Fishermen who do buy Canadian-built boats do so understanding the limitations of the Jones Act. According to regulations, if the foreign-built boat is less than 5 tons, and is used for fisheries, it is legal. Thus Drisko, like other smack owners in Maine, bought and used Canadian vessels to run his smack operation, fully believing he was doing so lawfully.

United States Customs and Border Protection officials disagree. In the case of Drisko, they contend lobster smacks are not part of the fishing industry because merchandise is being transported between ports. Instead, transporting lobsters falls under coastwise trade. The Jones Act does not permit the use of foreign-built vessels to engage in coastwise trade. Phillip Riherd of the Customs Service told the press that in regards to Drisko’s operations, “That’s hauling cargo, as far as we’re concerned.”

William Welte, Drisko’s lawyer, disagrees. He filed for reconsideration of the suit on Aug. 18. Welte believes the Jones Act’s definition of fisheries clears his client of any wrongdoing. “The definition of fisheries includes transporting – just transporting – fish,” he said.

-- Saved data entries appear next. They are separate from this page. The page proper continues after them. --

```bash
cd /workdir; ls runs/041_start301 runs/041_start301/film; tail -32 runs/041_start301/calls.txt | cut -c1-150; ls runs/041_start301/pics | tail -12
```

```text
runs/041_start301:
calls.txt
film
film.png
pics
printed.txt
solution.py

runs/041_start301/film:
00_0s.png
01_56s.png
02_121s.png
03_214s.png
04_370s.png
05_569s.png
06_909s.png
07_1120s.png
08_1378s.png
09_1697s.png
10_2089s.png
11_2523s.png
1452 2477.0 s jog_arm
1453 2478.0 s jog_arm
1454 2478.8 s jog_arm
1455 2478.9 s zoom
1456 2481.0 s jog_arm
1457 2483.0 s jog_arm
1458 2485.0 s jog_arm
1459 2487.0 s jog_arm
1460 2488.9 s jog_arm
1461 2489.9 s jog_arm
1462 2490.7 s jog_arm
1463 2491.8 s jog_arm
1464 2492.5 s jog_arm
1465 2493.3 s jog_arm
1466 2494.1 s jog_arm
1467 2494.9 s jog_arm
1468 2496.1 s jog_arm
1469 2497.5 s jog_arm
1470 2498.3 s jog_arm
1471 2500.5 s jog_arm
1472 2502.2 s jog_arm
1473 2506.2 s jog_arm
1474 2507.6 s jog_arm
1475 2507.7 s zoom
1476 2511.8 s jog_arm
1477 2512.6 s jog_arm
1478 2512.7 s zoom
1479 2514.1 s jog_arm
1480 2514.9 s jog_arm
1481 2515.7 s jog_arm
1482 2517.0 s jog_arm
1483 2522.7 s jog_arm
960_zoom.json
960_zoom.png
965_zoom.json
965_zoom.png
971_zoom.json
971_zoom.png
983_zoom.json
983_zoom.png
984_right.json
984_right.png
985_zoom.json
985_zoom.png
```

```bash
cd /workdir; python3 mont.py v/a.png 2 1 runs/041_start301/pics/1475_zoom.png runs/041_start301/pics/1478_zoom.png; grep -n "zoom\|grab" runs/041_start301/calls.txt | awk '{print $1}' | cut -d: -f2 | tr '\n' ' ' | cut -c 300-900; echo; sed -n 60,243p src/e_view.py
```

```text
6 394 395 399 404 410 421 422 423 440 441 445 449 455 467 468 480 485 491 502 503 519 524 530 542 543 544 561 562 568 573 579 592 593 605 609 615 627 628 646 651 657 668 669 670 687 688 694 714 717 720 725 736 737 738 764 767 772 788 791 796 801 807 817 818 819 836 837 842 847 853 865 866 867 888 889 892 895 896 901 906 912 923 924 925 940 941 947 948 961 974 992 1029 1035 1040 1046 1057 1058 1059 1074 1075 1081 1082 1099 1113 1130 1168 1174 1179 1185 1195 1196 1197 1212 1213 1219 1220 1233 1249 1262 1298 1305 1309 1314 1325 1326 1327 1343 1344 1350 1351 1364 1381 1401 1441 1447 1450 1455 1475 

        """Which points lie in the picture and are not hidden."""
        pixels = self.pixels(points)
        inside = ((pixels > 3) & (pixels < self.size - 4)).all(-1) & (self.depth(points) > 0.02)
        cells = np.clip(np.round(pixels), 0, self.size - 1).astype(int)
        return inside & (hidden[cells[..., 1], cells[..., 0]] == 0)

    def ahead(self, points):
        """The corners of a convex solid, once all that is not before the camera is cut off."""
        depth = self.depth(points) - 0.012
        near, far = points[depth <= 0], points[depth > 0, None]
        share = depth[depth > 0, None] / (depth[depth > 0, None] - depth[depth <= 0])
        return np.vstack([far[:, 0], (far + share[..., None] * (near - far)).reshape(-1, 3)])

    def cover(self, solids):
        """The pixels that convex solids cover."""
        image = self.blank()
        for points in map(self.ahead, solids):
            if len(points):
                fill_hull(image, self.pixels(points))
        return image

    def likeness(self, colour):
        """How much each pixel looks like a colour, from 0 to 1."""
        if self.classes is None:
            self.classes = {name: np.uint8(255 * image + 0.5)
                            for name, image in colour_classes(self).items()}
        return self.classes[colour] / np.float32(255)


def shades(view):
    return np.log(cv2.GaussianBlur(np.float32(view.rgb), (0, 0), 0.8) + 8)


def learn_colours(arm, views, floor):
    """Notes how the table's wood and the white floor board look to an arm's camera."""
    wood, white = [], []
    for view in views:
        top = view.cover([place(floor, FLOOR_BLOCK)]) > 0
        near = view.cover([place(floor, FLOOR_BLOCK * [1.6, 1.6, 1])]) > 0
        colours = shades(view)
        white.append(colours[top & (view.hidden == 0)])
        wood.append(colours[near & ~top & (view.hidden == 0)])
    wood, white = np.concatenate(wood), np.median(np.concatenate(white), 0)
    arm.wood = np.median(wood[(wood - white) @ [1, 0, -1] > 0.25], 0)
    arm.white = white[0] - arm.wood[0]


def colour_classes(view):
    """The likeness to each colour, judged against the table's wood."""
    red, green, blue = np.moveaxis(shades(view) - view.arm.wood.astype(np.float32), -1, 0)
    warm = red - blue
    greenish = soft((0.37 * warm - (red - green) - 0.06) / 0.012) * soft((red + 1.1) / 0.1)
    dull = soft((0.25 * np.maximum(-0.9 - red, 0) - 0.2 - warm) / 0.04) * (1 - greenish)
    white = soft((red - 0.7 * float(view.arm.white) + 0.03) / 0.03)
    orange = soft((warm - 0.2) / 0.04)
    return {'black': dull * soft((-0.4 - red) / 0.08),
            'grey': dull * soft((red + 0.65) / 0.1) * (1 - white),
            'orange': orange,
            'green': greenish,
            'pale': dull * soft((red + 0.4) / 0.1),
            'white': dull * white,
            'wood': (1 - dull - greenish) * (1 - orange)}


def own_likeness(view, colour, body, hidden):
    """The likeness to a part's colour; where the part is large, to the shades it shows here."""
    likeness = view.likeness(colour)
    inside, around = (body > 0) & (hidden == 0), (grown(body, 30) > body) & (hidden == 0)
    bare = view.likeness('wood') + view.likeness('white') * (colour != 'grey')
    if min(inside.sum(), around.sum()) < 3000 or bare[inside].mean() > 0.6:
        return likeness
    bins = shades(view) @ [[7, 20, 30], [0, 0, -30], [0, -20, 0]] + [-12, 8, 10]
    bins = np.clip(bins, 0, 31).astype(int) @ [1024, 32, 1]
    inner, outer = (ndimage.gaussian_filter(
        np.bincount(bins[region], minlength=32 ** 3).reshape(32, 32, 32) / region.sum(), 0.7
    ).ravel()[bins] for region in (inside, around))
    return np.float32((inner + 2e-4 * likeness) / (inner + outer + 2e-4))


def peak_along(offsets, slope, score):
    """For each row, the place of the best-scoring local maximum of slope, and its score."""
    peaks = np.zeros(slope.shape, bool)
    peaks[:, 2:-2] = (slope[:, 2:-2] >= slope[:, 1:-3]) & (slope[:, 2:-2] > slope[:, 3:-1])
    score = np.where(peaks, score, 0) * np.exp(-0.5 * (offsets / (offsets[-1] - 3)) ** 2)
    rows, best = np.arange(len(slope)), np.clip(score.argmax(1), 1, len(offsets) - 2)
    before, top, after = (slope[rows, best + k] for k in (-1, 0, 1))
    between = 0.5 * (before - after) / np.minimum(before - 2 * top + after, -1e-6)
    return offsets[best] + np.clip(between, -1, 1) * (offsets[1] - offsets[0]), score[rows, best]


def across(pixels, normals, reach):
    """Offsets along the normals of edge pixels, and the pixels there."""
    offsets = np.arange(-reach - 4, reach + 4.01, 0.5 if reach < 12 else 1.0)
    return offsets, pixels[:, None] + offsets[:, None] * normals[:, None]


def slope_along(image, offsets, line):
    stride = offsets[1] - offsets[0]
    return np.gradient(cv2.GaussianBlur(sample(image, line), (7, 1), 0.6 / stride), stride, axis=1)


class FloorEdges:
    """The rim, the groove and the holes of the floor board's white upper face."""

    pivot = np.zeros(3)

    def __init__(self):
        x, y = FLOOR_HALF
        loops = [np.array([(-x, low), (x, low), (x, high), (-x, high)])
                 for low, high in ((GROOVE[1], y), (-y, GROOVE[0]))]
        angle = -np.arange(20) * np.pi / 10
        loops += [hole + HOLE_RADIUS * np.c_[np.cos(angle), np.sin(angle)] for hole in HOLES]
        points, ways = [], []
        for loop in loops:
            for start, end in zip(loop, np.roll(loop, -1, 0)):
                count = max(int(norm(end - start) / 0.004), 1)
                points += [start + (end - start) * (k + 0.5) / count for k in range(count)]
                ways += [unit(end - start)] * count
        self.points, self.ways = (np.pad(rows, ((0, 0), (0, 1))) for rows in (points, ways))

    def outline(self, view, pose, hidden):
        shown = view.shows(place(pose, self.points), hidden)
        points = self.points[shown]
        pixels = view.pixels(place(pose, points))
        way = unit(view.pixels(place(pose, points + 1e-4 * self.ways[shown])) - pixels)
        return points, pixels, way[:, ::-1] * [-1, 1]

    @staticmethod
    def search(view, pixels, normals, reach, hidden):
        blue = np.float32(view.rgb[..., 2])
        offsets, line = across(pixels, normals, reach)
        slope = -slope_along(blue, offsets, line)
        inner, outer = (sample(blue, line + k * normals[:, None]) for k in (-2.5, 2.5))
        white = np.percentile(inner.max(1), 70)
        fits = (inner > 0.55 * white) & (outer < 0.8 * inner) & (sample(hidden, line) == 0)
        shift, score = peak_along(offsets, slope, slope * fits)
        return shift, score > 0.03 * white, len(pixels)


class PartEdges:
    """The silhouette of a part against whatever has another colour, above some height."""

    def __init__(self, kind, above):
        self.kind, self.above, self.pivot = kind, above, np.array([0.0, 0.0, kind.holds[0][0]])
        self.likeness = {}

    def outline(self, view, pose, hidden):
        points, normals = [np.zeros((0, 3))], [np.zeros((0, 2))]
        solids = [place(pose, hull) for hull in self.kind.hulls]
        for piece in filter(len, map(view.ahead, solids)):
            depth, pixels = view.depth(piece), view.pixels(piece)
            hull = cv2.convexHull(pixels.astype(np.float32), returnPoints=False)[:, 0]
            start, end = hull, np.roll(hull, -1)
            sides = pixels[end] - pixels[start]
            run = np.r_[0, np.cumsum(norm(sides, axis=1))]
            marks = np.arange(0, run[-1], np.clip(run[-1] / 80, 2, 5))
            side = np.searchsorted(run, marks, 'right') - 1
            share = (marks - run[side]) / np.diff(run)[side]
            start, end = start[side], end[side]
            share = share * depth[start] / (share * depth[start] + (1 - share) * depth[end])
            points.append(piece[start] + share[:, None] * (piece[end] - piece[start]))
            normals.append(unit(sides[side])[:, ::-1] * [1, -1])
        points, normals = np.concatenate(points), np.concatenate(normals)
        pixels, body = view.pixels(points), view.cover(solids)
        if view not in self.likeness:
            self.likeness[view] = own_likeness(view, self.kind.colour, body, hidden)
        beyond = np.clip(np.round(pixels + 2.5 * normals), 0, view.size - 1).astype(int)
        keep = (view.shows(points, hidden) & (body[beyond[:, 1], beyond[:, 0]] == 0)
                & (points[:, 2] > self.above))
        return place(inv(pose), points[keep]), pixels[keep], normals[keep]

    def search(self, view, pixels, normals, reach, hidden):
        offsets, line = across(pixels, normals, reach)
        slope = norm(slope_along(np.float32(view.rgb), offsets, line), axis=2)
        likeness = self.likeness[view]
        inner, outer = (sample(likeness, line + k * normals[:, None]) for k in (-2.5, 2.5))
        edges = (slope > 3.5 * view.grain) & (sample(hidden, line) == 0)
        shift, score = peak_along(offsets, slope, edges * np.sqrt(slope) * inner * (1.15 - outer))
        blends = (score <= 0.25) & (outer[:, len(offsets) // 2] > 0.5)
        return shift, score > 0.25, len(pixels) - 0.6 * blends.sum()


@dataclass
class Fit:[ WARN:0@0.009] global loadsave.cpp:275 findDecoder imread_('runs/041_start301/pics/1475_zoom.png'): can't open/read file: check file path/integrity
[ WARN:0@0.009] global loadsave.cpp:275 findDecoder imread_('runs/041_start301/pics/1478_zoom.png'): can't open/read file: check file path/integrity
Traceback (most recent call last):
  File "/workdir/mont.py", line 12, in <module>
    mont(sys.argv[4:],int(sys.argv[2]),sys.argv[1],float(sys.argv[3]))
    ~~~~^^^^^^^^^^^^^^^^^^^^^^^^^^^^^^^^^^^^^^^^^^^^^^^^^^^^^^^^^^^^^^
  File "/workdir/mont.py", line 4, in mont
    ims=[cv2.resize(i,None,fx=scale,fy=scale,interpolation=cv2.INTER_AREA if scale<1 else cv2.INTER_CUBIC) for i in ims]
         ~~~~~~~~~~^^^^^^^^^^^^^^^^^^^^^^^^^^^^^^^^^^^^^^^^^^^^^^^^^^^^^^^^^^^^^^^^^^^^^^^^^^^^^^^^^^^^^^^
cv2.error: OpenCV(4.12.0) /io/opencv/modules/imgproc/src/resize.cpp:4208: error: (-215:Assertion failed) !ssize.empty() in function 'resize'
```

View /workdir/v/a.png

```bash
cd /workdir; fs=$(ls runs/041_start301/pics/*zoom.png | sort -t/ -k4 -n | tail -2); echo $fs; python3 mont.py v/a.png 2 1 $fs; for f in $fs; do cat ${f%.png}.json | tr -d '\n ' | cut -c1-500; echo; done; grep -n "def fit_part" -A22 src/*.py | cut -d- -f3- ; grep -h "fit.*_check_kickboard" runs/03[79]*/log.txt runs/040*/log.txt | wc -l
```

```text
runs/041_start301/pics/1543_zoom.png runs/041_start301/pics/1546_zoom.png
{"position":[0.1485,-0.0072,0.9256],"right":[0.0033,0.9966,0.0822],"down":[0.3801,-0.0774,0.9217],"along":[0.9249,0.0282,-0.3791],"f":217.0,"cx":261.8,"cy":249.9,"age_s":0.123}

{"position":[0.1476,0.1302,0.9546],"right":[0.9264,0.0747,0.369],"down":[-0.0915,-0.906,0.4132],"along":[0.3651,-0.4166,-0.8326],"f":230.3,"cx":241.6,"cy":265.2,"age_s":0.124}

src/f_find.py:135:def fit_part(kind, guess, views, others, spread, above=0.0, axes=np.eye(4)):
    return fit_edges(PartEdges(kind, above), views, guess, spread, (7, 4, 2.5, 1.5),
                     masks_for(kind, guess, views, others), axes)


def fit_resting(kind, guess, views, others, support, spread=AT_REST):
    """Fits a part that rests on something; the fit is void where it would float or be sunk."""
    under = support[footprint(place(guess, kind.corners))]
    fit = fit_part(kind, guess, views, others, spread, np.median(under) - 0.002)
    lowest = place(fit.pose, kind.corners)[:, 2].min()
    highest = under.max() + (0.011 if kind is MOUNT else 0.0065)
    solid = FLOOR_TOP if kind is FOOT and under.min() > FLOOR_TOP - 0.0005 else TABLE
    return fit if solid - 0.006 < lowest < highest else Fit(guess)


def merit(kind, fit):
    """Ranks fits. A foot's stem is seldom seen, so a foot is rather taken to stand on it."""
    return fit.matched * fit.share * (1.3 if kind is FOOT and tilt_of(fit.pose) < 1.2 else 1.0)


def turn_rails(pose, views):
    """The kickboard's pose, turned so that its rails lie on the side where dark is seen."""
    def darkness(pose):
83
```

The federal definition Welte is referring to is “fisheries includes processing, storing, transporting (except in foreign commerce), planting, cultivating, catching, taking, or harvesting fish, shellfish, marine animals, pearls, shells, or marine vegetables in the navigable waters of the United States or in the exclusive economic zone.” The shortest word – “or” – is where CBP and Drisko’s team disagree. Welte contends the literal definition permits transporting shellfish without requiring the transporter to have caught the shellfish, too. “Customs interprets it to mean the vessel that catches fish is the one transporting the fish. So there’s a twist there that we’re contending,” said Welte.

Glen Vereb, the Branch Chief in CBP’s office of Rules and Regulations, said that as of Aug. 20 his office had just begun reviewing the case for reconsideration. Vereb stressed the issue with the case now which federal regulations apply to lobster smacks. “That’s what the issue is right now,” he said. “Is it governed by the fishing statute or the Jones Act?”

If the lobster smack industry does fall under the Jones Act, as Welte contends, Vereb does not believe the definition of fisheries in the act includes transporting lobsters. “The word `or’ does not appear before the word `transport,'” Vereb said, implying that fish therefore had to be caught and transported by the same operation. However, Vereb also stressed that his office is still reviewing the arguments for reconsideration, and is not ready to make any conclusions regarding the case. “We don’t know yet – if we reconsider the case and we disagree with his case, we will send a letter informing him of the ruling. If we are under the impression his argument has merit, we will solicit public comment and proceed with the reconsideration.”

For now, Drisko continues to run his lobster smack with his two Canadian vessels while awaiting the final ruling from CBP. Others in the fishing industry are casting an uneasy eye on the proceedings, waiting to see what precedent the government will set. This case will ultimately determine the legal regulations for lobster smacks. Are they part of the fisheries industry, or are they simply coastwise trade? Do they fall under the Jones Act, or are they governed by a fishing statue? Drisko may be the center of this debate, but the ruling will affect the regulations of all lobster smack owners. For now, all they can do is hope for the best. Ultimately, the entire case may come down to a single issue – how the government will interpret the word `or.’